Mario Batali has settled lawsuits filed by two separate women who claimed the celebrity chef sexually assaulted them in Boston.

Lawyers for Natali Tene and Alexandra Brown confirmed the settlements on Tuesday, announcing in a statement that “the matters have been resolved to the satisfaction of all parties”. The lawyers declined to comment further, citing confidentiality concerns.

Ms Tene’s allegations were at the heart of the criminal case prosecutors pursued against Mr Batali that ended with his acquittal on charges of indecent assault and battery in May. Ms Tene claimed that Mr Batali forcibly kissed and groped her in a Boston bar in 2017, but the judge in the case ruled that while Mr Batali “did not cover himself in glory on the night in question”, he was concerned about Ms Tene’s credibility.

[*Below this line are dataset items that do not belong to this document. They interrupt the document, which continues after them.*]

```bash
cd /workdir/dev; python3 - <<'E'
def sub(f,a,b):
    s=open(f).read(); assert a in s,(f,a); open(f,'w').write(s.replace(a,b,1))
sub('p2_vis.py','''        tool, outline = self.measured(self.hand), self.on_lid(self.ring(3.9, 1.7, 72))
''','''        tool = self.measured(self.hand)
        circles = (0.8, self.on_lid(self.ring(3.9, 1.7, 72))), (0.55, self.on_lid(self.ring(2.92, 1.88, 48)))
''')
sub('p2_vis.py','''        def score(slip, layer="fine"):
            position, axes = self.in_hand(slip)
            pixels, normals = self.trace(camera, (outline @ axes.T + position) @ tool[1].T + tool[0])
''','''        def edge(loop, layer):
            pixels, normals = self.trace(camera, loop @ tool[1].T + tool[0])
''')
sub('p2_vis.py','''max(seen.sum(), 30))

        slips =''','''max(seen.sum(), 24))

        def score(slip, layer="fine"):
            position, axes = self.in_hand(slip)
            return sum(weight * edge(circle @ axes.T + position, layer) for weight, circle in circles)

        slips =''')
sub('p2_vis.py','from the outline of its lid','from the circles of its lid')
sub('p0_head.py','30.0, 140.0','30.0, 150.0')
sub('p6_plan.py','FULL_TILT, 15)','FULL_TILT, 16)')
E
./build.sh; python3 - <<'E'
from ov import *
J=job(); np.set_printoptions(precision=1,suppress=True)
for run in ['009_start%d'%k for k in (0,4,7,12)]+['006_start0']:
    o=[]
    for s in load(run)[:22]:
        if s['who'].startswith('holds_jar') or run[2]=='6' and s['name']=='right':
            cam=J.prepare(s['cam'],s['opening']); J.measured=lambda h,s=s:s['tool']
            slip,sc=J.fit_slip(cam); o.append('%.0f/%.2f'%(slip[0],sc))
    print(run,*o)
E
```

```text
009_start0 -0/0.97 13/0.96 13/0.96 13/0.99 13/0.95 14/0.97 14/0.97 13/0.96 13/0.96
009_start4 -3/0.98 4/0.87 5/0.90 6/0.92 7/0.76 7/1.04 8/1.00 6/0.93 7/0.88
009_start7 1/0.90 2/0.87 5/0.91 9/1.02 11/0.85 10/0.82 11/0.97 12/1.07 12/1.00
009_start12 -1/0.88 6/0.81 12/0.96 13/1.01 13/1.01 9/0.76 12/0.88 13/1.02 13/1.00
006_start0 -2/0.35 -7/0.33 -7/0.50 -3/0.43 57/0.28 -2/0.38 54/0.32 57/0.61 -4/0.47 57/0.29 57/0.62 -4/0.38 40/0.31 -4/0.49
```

Ms Tene was far from the only person to accuse Mr Batali of inappropriete behaviour at the height of the Me Too movement. In the winter of 2017, nine women — a number of whom worked for Mr Batali — came forward to accuse the chef of sexual misconduct including groping and harrassment.

In May of 2018, the CBS television programme 60 Minutes reported new allegations against Mr Batali as various muncipalities opened criminal investigations into his behaviour. Mr Batali stepped away from his restaurant empire following the allegations, left his ABC cooking show The Chow and apologised for his conduct.

“I have made many mistakes and I am so very sorry that I have disappointed my friends, my family, my fans and my team,” Mr Batali wrote in an email newsletter after the first allegations were publicised. “My behavior was wrong and there are no excuses. I take full responsibility.”

It was a swift fall from grace for a longtime television star who got his break in entertainment with the Food Network programme Molto Mario that launched in the mid-1990s.

“Any admiration I have expressed in the past for Mario Batali and Ken Friedman [another restaurateur who faced misconduct allegations], whatever I might feel about them, however much I admired and respected them, is, in light of these charges, irrelevant,” fellow chef and television personality Anthony Bourdain wrote in an essay in light of the allegations in December 2017.

The allegations against Mr Batali came as part of a much broader reckoning in the restaurant industry and society as a whole about the prevelance of sexual misconduct and male behaviour in light of reporting about the conduct of disgraced former film producer Harvey Weinstein.